Люди с солнечными поводьями — страница 41 из 72

В голове заметались отчаянные мысли: Сордонг – волшебник, он не умрет, он чарами закроет кровавую рану или вернет время назад…

– Я рад, что отправил родичей прикончить ботуров, – прохрипел отшельник, булькая кровью. – Не сомневайся, багалык, ты не спасешься. Нож мщения найдет твое надменное сердце. Волшебная стрела положит конец твоему орлиному роду!

Старик отпустил бубен и, перехватывая столб окровавленными руками, заставил себя встать. Внезапно голова его стремительно закрутилась, будто шея была пружиной – сначала влево, потом вправо. Из носа, изо рта, из пор лица во все стороны брызнула крепко выжатая кровь. Ее было так много, что жилье мгновенно расцвело всеми оттенками красного. Шагнув к подавшемуся назад багалыку, Сордонг глянул через его плечо на лес за открытой дверью. Глаза старика, налитые пурпурной влагой, не видели Хорсуна. Они уже отдалились от Орто. Они были исполнены огненной, горючей тоски и напомнили оцепеневшему воину смерть пряморогого лося.

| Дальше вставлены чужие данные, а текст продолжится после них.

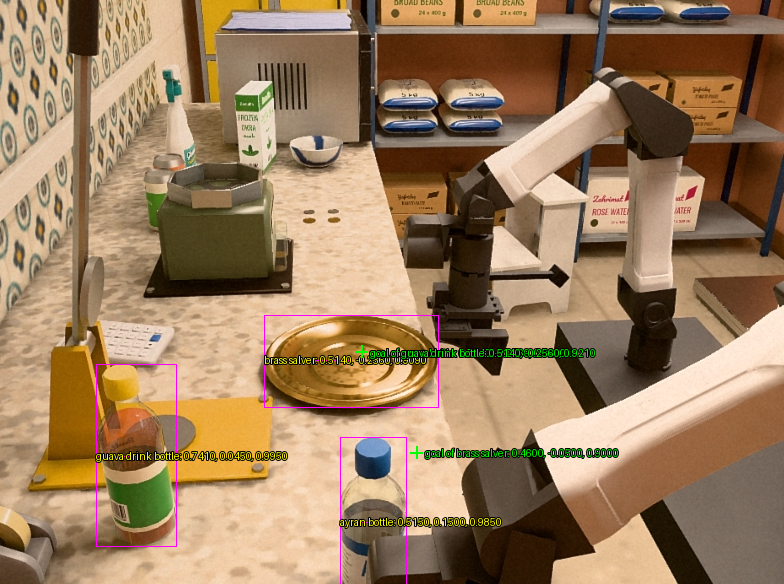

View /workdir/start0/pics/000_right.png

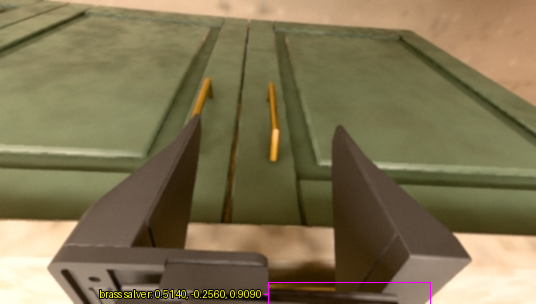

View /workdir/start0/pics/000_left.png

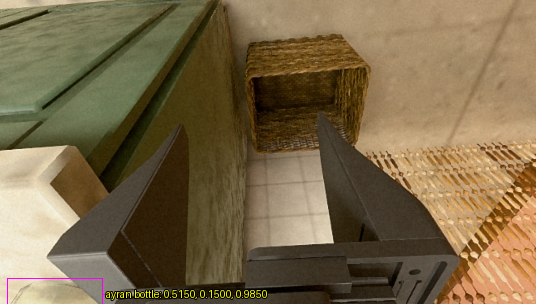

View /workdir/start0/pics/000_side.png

– Дэллик! – завопил шаман так безысходно и громко, словно в нем неистовствовали несколько человек. – Дэллик, ты опять обманул меня!!!

* * *

Плач стоял в доме Кугаса. С погибшими воинами пришли попрощаться их родичи и друзья. Скорбящая Модун безмолвно возвышалась на лавке между двумя широкими скамьями с прикрытыми белой ровдугой телами мужа и деверя. Рядом с матерью сидел малыш Болот. Люди про себя отмечали, какой он крупный и серьезный для двухвёсного ребенка.

День незаметно перевалил к вечеру. Когда в юрте остались немногие, мать прошептала сыну:

– Гляди! Гляди и запоминай крепко! Это твой отец Кугас. Это твой дядя Дуолан. Они были добрыми воинами. Их убил странник. Чужак с красными зрачками в белых глазах. Он направил на бойню недоумков из Сытыгана. Ты вырастешь большой и сильный, станешь добрым воином, как Кугас и Дуолан. Найдешь чужака и убьешь его… Убивай долго! Накроши волос из конского хвоста, смешай с едким песком солонцовой земли и насыпь ему в раны. Пусть в невыносимой боли насквозь выжгутся, навсегда потухнут его страшные очи. Отомсти ему!

Мальчик кивал все время и в конце кивнул особенно старательно. Из того, о чем говорила мать, он мало что уяснил. Кугас – отец, Дуолан – дядя. Что он, Болот, не знает отца и дядю? Веселые люди, хорошо играть с ними. Дуолан умеет подкидывать Болота так высоко! Вот уйдут чужие, Болот растолкает спящего дядю и попросит, чтобы тот подбросил его к небу. В животе станет весело!

Мать сказала: надо отомстить страннику. Болот понял это лучше всего остального. Отомстить – значит найти и убить врага. Мальчик был сыном воина. Знание мести досталось ему по крови.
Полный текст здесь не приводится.